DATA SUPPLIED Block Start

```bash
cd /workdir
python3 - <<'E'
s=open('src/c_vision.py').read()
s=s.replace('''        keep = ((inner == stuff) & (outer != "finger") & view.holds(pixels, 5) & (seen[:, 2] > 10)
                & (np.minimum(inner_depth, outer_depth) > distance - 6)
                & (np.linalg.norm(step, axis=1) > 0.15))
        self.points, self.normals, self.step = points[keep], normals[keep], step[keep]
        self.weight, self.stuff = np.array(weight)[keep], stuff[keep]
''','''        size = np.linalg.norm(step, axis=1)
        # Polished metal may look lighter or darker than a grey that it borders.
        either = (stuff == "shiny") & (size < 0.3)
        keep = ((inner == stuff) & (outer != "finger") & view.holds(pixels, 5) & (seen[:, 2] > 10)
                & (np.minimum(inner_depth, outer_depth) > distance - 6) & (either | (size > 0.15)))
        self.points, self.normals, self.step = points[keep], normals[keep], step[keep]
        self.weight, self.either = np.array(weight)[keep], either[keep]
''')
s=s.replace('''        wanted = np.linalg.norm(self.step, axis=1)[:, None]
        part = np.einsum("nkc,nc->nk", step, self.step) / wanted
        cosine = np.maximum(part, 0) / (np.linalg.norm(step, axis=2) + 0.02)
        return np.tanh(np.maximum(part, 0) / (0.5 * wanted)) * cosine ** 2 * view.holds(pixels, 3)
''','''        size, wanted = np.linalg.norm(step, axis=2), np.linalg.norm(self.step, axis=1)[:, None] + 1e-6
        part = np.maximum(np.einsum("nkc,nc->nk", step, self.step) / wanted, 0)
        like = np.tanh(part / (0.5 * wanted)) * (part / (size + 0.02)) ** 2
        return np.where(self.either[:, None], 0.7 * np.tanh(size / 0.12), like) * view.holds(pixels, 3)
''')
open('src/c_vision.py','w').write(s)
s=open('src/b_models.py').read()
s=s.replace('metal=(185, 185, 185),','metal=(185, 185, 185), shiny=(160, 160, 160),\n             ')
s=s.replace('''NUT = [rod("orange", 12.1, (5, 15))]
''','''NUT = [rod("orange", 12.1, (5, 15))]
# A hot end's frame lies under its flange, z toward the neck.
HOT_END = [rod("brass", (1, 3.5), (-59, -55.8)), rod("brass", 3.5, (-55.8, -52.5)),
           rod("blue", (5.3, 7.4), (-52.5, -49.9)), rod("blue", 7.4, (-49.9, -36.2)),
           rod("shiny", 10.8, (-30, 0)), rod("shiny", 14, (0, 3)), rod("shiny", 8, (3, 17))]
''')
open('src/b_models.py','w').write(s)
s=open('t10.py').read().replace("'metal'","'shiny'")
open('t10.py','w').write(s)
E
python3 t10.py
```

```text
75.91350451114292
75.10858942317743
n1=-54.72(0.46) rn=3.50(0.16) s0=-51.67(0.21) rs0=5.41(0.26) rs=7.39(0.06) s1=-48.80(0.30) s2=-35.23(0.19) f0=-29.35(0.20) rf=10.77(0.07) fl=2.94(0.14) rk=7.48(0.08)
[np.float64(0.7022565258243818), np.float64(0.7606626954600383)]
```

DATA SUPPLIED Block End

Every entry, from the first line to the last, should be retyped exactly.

```bash
cd /workdir
python3 - <<'E'
s=open('src/c_vision.py').read()
s=s.replace('''        keep = ((inner == stuff) & (outer != "finger") & view.holds(pixels, 5) & (seen[:, 2] > 10)
                & (np.minimum(inner_depth, outer_depth) > distance - 6)
                & (np.linalg.norm(step, axis=1) > 0.15))
        self.points, self.normals, self.step = points[keep], normals[keep], step[keep]
        self.weight, self.stuff = np.array(weight)[keep], stuff[keep]
''','''        size = np.linalg.norm(step, axis=1)
        # Polished metal may look lighter or darker than a grey that it borders.
        either = (stuff == "shiny") & (size < 0.3)
        keep = ((inner == stuff) & (outer != "finger") & view.holds(pixels, 5) & (seen[:, 2] > 10)
                & (np.minimum(inner_depth, outer_depth) > distance - 6) & (either | (size > 0.15)))
        self.points, self.normals, self.step = points[keep], normals[keep], step[keep]
        self.weight, self.either = np.array(weight)[keep], either[keep]
''')
s=s.replace('''        wanted = np.linalg.norm(self.step, axis=1)[:, None]
        part = np.einsum("nkc,nc->nk", step, self.step) / wanted
        cosine = np.maximum(part, 0) / (np.linalg.norm(step, axis=2) + 0.02)
        return np.tanh(np.maximum(part, 0) / (0.5 * wanted)) * cosine ** 2 * view.holds(pixels, 3)
''','''        size, wanted = np.linalg.norm(step, axis=2), np.linalg.norm(self.step, axis=1)[:, None] + 1e-6
        part = np.maximum(np.einsum("nkc,nc->nk", step, self.step) / wanted, 0)
        like = np.tanh(part / (0.5 * wanted)) * (part / (size + 0.02)) ** 2
        return np.where(self.either[:, None], 0.7 * np.tanh(size / 0.12), like) * view.holds(pixels, 3)
''')
open('src/c_vision.py','w').write(s)
s=open('src/b_models.py').read()
s=s.replace('metal=(185, 185, 185),','metal=(185, 185, 185), shiny=(160, 160, 160),\n             ')
s=s.replace('''NUT = [rod("orange", 12.1, (5, 15))]
''','''NUT = [rod("orange", 12.1, (5, 15))]
# A hot end's frame lies under its flange, z toward the neck.
HOT_END = [rod("brass", (1, 3.5), (-59, -55.8)), rod("brass", 3.5, (-55.8, -52.5)),
           rod("blue", (5.3, 7.4), (-52.5, -49.9)), rod("blue", 7.4, (-49.9, -36.2)),
           rod("shiny", 10.8, (-30, 0)), rod("shiny", 14, (0, 3)), rod("shiny", 8, (3, 17))]
''')
open('src/b_models.py','w').write(s)
s=open('t10.py').read().replace("'metal'","'shiny'")
open('t10.py','w').write(s)
E
python3 t10.py
```

```text
75.91350451114292
75.10858942317743
n1=-54.72(0.46) rn=3.50(0.16) s0=-51.67(0.21) rs0=5.41(0.26) rs=7.39(0.06) s1=-48.80(0.30) s2=-35.23(0.19) f0=-29.35(0.20) rf=10.77(0.07) fl=2.94(0.14) rk=7.48(0.08)
[np.float64(0.7022565258243818), np.float64(0.7606626954600383)]
```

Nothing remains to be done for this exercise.